Give us a bit of background about yourself and your company. 

I am a lawyer-turned-journalist, now heading Lawfinity Solutions – a law practice management and policy communications firm. I decided to meld my experience across law practice, journalism, Op-Ed writing, public relations, marketing, branding, podcasting and business development to go deeper than surface level in showcasing personalities in the legal sector. I believe my Mint columns and years of work as an editor at Legally India commenced this journey of helping to shed light on the dynamics of the Indian legal industry as it evolves daily.

I now lead a team of lawyers who have forgone core law practice as a career because they prefer delivering visibility and client growth targets for lawyers across firms, chambers and companies.

We have advised and executed on getting clients placed with the correct messaging across elite media platforms, getting communications right with current and potential clients and teams, getting ranked, driving social media engagement, developing unique campaign properties, marketing budget strategy and other activities that affect their brand marketing in the legal industry.

My journalism background as a qualified lawyer powered a quest for stories on the business of law and public policy. We at Lawfinity are building deeper analytical systems to milk those stories for the highest practice growth metrics. One of our law firm marketing strategy also includes the YouTube show – The Dealmaker’s Theorem – a series of recorded interviews with General Counsel and business heads speaking about their day-to-day management challenges.

Give us insights into the company’s major offerings. And how does the company support people with its offerings? 

We are a boutique legal marketing firm operating in the law practice and public policy sectors in India and India-facing. We partner with exceptional growing law practices of individuals, firms and corporate counsel. We advise on and execute legal marketing strategies for media presence, brand profiling and pitches, lead generation and business development systems, outbound content creation and emailing and social media campaigns, awards and listings, Op-Ed/public policy writing and litigation communication, as of now. Because our occupation is to support the growth of business, our list of services is very agile. We are driven by constantly deepening our knowledge of clients and market opportunities and challenges and innovating on newer services to tackle those two head-on in the competitive landscape of law practice marketing in India. We are communication and presentation experts, so any gap that we can solve through those skills, we are wide open for.

What makes your company stand out in the market?

Our authenticity makes us stand out. We’re a communications firm, and we believe we’re not worth our salt if we cannot communicate who we are in a way that connects with those who we’d like to serve. We believe that creating false scarcity, inaccessibility, obscurity, and artificial complexity of any sort are tools for the confused. These are the legal businesses that are challenged in spelling out their true constitution, mission and value proposition to the correct audience. And, we believe, the confusion stems from a lack of understanding of their own brand or clarity on the specific problem they are solving. Well, confusion is contagious.

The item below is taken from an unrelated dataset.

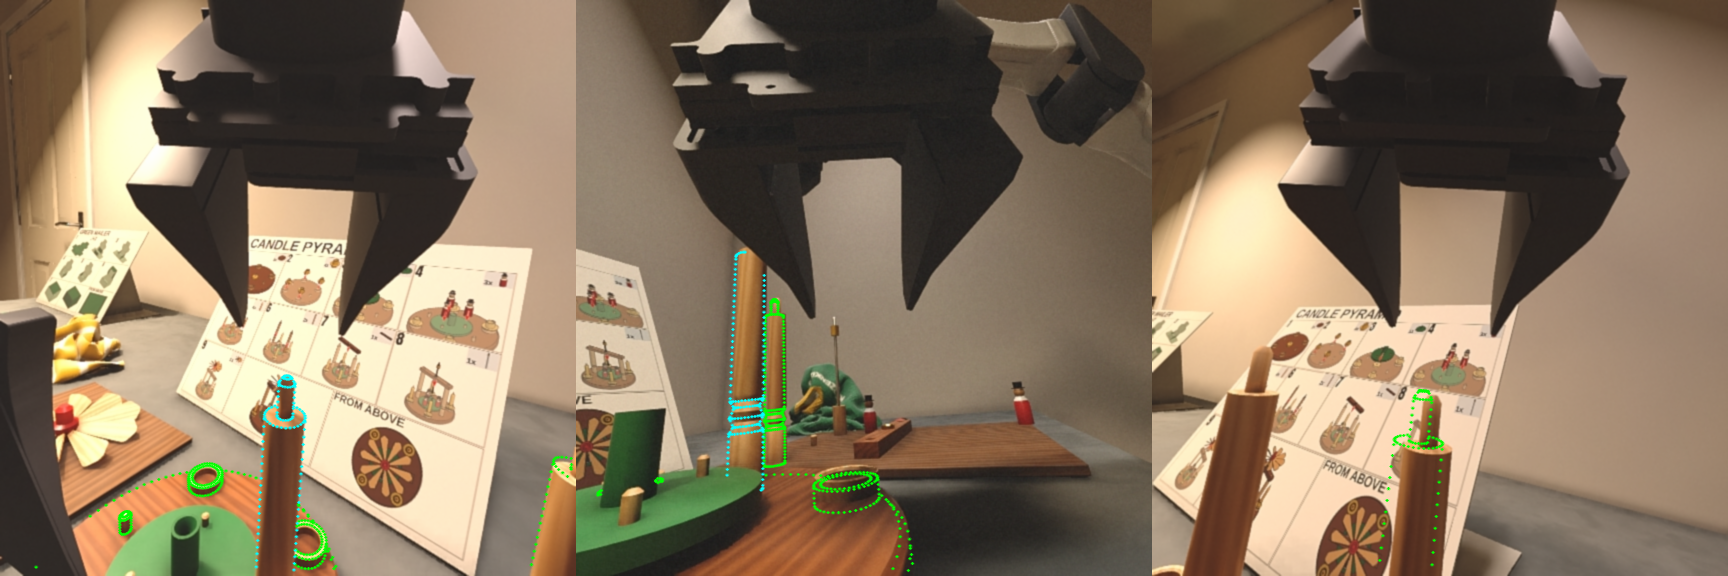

Confused business equals confused messaging and an ignorant market in the space of legal marketing in India. We do not try to present as anything we are not. We are convinced that while we need to improve, evolve and finetune, we still always have our place and our niche in the legal market.

Our clients come to us with their defences dropped. There’s no snazzy ‘marketer’s influence’ involved in our guidance, which they have to guard against. It’s a pure, honest analysis of what’s a problem and what’s an overreaction in the realm of law firm marketing.

How do self-made women entrepreneurs feel in the male-dominated industry? 

In the realm of legal marketing in India, there are the same problems that plague any underdog plague women entrepreneurs in the male-dominated industry. When the underdog asserts strong boundaries, leads with pricing benchmarks, invents its ingenuous best practices and tries influencing cultural shifts, it ruffles quite a few feathers. It is natural for human self-preservation to be threatened by changes in the world order. When a subjugated cow-towing gender deigns to make rules, it takes very secure professionals and business people to take that in its intended spirit – to serve the world better. However, the secure ones are out there in this field of law practice marketing and management. In both genders. And not just in seats of ultimate power but in various designations. And it is advised to find them as soon as possible and collaborate with them. Nobody won battles alone.

Who are your clients? How do you keep your clients happy and satisfied?

We serve the legal and policy sectors for their law practice marketing needs. This includes law firms and their partners, legal departments and General Counsel, chamber advocates and AORs, senior advocates, think tanks and young independent lawyers.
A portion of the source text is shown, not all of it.